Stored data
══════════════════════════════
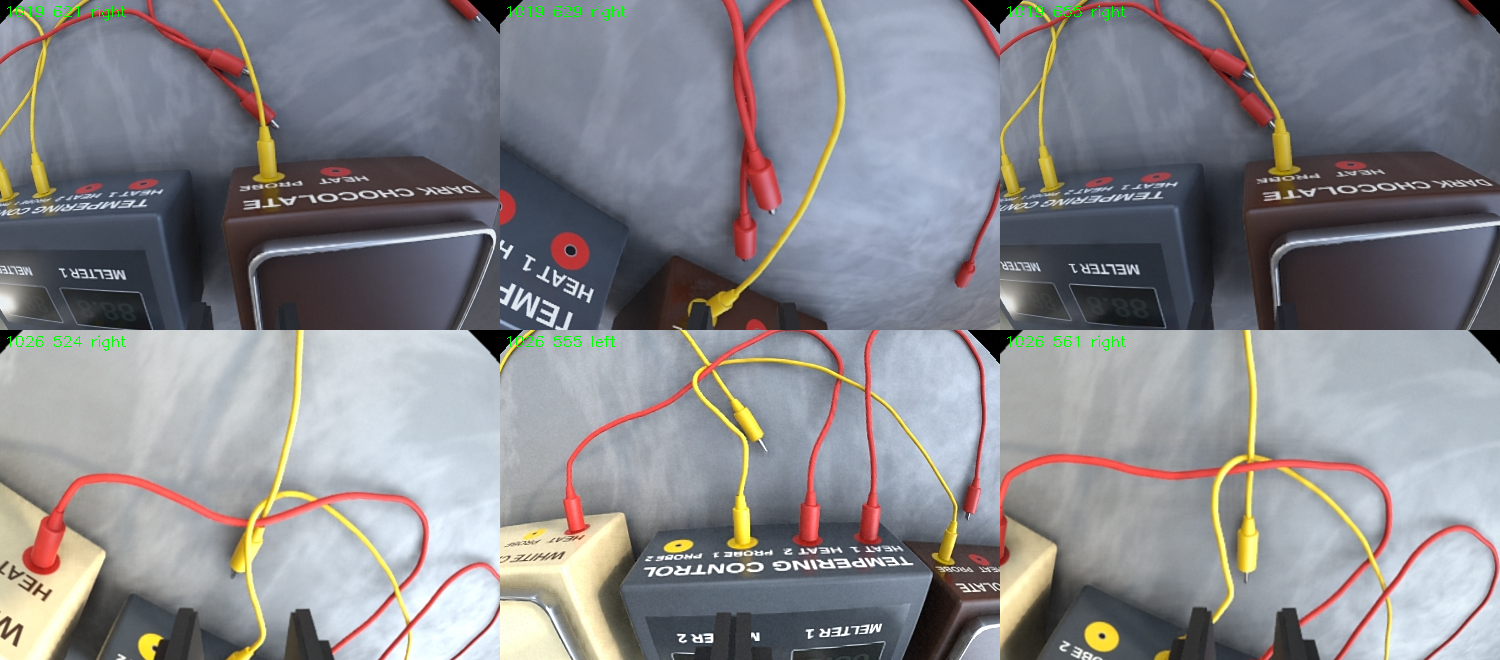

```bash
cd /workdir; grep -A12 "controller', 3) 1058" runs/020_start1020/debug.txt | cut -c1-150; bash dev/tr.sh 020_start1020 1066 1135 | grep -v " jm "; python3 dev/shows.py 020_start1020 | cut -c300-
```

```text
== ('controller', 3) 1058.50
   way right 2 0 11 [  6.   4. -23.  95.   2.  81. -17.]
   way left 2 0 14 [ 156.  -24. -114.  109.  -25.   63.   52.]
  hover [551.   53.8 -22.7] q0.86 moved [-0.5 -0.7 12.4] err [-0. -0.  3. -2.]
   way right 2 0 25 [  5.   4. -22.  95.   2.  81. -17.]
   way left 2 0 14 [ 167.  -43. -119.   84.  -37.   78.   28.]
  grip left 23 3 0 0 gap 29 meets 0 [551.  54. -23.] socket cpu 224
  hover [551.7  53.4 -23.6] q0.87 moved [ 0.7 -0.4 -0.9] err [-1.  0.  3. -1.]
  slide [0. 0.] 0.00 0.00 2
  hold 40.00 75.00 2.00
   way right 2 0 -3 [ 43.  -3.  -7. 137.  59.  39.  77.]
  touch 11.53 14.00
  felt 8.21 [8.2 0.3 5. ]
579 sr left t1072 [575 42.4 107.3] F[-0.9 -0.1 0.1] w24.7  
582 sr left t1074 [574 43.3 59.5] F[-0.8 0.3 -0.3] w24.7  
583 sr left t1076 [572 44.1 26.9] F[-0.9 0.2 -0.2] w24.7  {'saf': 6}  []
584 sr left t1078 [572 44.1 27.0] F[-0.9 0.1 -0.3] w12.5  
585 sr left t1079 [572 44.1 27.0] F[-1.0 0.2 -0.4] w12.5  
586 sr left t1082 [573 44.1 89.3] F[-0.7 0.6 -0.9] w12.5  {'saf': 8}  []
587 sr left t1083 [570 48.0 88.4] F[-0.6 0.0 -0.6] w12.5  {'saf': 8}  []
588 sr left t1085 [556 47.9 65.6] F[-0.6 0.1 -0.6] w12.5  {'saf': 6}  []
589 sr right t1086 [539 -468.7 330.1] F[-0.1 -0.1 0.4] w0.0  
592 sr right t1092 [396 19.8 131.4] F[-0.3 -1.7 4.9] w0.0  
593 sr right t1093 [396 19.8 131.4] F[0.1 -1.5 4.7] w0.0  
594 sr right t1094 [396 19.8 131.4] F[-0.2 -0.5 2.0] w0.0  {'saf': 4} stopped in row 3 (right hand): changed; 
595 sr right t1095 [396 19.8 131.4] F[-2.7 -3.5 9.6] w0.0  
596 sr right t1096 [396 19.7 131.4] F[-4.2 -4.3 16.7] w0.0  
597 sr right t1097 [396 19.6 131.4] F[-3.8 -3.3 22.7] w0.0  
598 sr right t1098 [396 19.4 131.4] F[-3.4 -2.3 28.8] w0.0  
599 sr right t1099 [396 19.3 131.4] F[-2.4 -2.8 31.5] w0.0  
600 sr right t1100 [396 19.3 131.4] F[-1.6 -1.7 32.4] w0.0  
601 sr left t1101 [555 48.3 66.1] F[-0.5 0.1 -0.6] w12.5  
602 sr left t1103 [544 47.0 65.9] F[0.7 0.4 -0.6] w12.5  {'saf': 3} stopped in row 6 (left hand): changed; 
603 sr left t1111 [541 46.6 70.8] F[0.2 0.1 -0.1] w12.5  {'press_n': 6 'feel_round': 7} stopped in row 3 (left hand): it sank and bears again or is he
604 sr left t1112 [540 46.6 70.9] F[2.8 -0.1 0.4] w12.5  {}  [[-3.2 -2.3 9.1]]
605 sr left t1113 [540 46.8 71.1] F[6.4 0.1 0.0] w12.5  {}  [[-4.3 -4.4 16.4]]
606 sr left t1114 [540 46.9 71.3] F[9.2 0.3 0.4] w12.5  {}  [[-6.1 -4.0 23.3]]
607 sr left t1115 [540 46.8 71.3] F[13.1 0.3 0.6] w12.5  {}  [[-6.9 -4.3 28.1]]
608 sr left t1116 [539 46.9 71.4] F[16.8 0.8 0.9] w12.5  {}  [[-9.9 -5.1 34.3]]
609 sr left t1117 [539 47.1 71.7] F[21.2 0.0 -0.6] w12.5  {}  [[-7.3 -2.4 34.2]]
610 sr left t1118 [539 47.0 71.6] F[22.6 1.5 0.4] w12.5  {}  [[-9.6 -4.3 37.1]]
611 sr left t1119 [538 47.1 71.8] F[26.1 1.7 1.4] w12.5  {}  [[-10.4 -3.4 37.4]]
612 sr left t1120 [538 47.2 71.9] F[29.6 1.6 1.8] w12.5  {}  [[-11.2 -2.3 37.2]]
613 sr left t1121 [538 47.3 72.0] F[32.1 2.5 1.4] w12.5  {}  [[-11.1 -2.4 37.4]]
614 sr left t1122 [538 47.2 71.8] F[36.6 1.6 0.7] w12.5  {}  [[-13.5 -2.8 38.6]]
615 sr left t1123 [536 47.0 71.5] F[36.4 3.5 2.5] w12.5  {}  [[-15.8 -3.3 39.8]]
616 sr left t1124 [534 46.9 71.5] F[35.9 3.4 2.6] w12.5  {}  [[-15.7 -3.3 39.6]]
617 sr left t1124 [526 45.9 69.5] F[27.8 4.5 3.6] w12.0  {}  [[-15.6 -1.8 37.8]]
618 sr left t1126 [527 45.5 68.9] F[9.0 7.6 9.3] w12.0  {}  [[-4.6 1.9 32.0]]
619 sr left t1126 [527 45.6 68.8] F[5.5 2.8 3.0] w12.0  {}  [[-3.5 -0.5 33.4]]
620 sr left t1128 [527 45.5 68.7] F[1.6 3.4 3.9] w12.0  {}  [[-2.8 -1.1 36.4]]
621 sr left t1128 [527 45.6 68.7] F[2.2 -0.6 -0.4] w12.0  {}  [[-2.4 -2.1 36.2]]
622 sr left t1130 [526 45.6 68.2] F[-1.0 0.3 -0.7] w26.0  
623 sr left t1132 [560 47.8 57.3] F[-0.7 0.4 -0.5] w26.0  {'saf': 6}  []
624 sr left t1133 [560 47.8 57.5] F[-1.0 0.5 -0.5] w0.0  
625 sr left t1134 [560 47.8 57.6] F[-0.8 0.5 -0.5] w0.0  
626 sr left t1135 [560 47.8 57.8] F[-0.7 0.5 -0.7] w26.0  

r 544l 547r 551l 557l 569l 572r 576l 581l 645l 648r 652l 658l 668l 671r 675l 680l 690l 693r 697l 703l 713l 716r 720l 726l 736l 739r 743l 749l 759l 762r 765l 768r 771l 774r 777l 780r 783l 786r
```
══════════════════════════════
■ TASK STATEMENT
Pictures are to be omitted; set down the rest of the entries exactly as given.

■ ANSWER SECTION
```bash
cd /workdir; grep -A12 "controller', 3) 1058" runs/020_start1020/debug.txt | cut -c1-150; bash dev/tr.sh 020_start1020 1066 1135 | grep -v " jm "; python3 dev/shows.py 020_start1020 | cut -c300-
```

```text
== ('controller', 3) 1058.50
   way right 2 0 11 [  6.   4. -23.  95.   2.  81. -17.]
   way left 2 0 14 [ 156.  -24. -114.  109.  -25.   63.   52.]
  hover [551.   53.8 -22.7] q0.86 moved [-0.5 -0.7 12.4] err [-0. -0.  3. -2.]
   way right 2 0 25 [  5.   4. -22.  95.   2.  81. -17.]
   way left 2 0 14 [ 167.  -43. -119.   84.  -37.   78.   28.]
  grip left 23 3 0 0 gap 29 meets 0 [551.  54. -23.] socket cpu 224
  hover [551.7  53.4 -23.6] q0.87 moved [ 0.7 -0.4 -0.9] err [-1.  0.  3. -1.]
  slide [0. 0.] 0.00 0.00 2
  hold 40.00 75.00 2.00
   way right 2 0 -3 [ 43.  -3.  -7. 137.  59.  39.  77.]
  touch 11.53 14.00
  felt 8.21 [8.2 0.3 5. ]
579 sr left t1072 [575 42.4 107.3] F[-0.9 -0.1 0.1] w24.7  
582 sr left t1074 [574 43.3 59.5] F[-0.8 0.3 -0.3] w24.7  
583 sr left t1076 [572 44.1 26.9] F[-0.9 0.2 -0.2] w24.7  {'saf': 6}  []
584 sr left t1078 [572 44.1 27.0] F[-0.9 0.1 -0.3] w12.5  
585 sr left t1079 [572 44.1 27.0] F[-1.0 0.2 -0.4] w12.5  
586 sr left t1082 [573 44.1 89.3] F[-0.7 0.6 -0.9] w12.5  {'saf': 8}  []
587 sr left t1083 [570 48.0 88.4] F[-0.6 0.0 -0.6] w12.5  {'saf': 8}  []
588 sr left t1085 [556 47.9 65.6] F[-0.6 0.1 -0.6] w12.5  {'saf': 6}  []
589 sr right t1086 [539 -468.7 330.1] F[-0.1 -0.1 0.4] w0.0  
592 sr right t1092 [396 19.8 131.4] F[-0.3 -1.7 4.9] w0.0  
593 sr right t1093 [396 19.8 131.4] F[0.1 -1.5 4.7] w0.0  
594 sr right t1094 [396 19.8 131.4] F[-0.2 -0.5 2.0] w0.0  {'saf': 4} stopped in row 3 (right hand): changed; 
595 sr right t1095 [396 19.8 131.4] F[-2.7 -3.5 9.6] w0.0  
596 sr right t1096 [396 19.7 131.4] F[-4.2 -4.3 16.7] w0.0  
597 sr right t1097 [396 19.6 131.4] F[-3.8 -3.3 22.7] w0.0  
598 sr right t1098 [396 19.4 131.4] F[-3.4 -2.3 28.8] w0.0  
599 sr right t1099 [396 19.3 131.4] F[-2.4 -2.8 31.5] w0.0  
600 sr right t1100 [396 19.3 131.4] F[-1.6 -1.7 32.4] w0.0  
601 sr left t1101 [555 48.3 66.1] F[-0.5 0.1 -0.6] w12.5  
602 sr left t1103 [544 47.0 65.9] F[0.7 0.4 -0.6] w12.5  {'saf': 3} stopped in row 6 (left hand): changed; 
603 sr left t1111 [541 46.6 70.8] F[0.2 0.1 -0.1] w12.5  {'press_n': 6 'feel_round': 7} stopped in row 3 (left hand): it sank and bears again or is he
604 sr left t1112 [540 46.6 70.9] F[2.8 -0.1 0.4] w12.5  {}  [[-3.2 -2.3 9.1]]
605 sr left t1113 [540 46.8 71.1] F[6.4 0.1 0.0] w12.5  {}  [[-4.3 -4.4 16.4]]
606 sr left t1114 [540 46.9 71.3] F[9.2 0.3 0.4] w12.5  {}  [[-6.1 -4.0 23.3]]
607 sr left t1115 [540 46.8 71.3] F[13.1 0.3 0.6] w12.5  {}  [[-6.9 -4.3 28.1]]
608 sr left t1116 [539 46.9 71.4] F[16.8 0.8 0.9] w12.5  {}  [[-9.9 -5.1 34.3]]
609 sr left t1117 [539 47.1 71.7] F[21.2 0.0 -0.6] w12.5  {}  [[-7.3 -2.4 34.2]]
610 sr left t1118 [539 47.0 71.6] F[22.6 1.5 0.4] w12.5  {}  [[-9.6 -4.3 37.1]]
611 sr left t1119 [538 47.1 71.8] F[26.1 1.7 1.4] w12.5  {}  [[-10.4 -3.4 37.4]]
612 sr left t1120 [538 47.2 71.9] F[29.6 1.6 1.8] w12.5  {}  [[-11.2 -2.3 37.2]]
613 sr left t1121 [538 47.3 72.0] F[32.1 2.5 1.4] w12.5  {}  [[-11.1 -2.4 37.4]]
614 sr left t1122 [538 47.2 71.8] F[36.6 1.6 0.7] w12.5  {}  [[-13.5 -2.8 38.6]]
615 sr left t1123 [536 47.0 71.5] F[36.4 3.5 2.5] w12.5  {}  [[-15.8 -3.3 39.8]]
616 sr left t1124 [534 46.9 71.5] F[35.9 3.4 2.6] w12.5  {}  [[-15.7 -3.3 39.6]]
617 sr left t1124 [526 45.9 69.5] F[27.8 4.5 3.6] w12.0  {}  [[-15.6 -1.8 37.8]]
618 sr left t1126 [527 45.5 68.9] F[9.0 7.6 9.3] w12.0  {}  [[-4.6 1.9 32.0]]
619 sr left t1126 [527 45.6 68.8] F[5.5 2.8 3.0] w12.0  {}  [[-3.5 -0.5 33.4]]
620 sr left t1128 [527 45.5 68.7] F[1.6 3.4 3.9] w12.0  {}  [[-2.8 -1.1 36.4]]
621 sr left t1128 [527 45.6 68.7] F[2.2 -0.6 -0.4] w12.0  {}  [[-2.4 -2.1 36.2]]
622 sr left t1130 [526 45.6 68.2] F[-1.0 0.3 -0.7] w26.0  
623 sr left t1132 [560 47.8 57.3] F[-0.7 0.4 -0.5] w26.0  {'saf': 6}  []
624 sr left t1133 [560 47.8 57.5] F[-1.0 0.5 -0.5] w0.0  
625 sr left t1134 [560 47.8 57.6] F[-0.8 0.5 -0.5] w0.0  
626 sr left t1135 [560 47.8 57.8] F[-0.7 0.5 -0.7] w26.0  

r 544l 547r 551l 557l 569l 572r 576l 581l 645l 648r 652l 658l 668l 671r 675l 680l 690l 693r 697l 703l 713l 716r 720l 726l 736l 739r 743l 749l 759l 762r 765l 768r 771l 774r 777l 780r 783l 786r
```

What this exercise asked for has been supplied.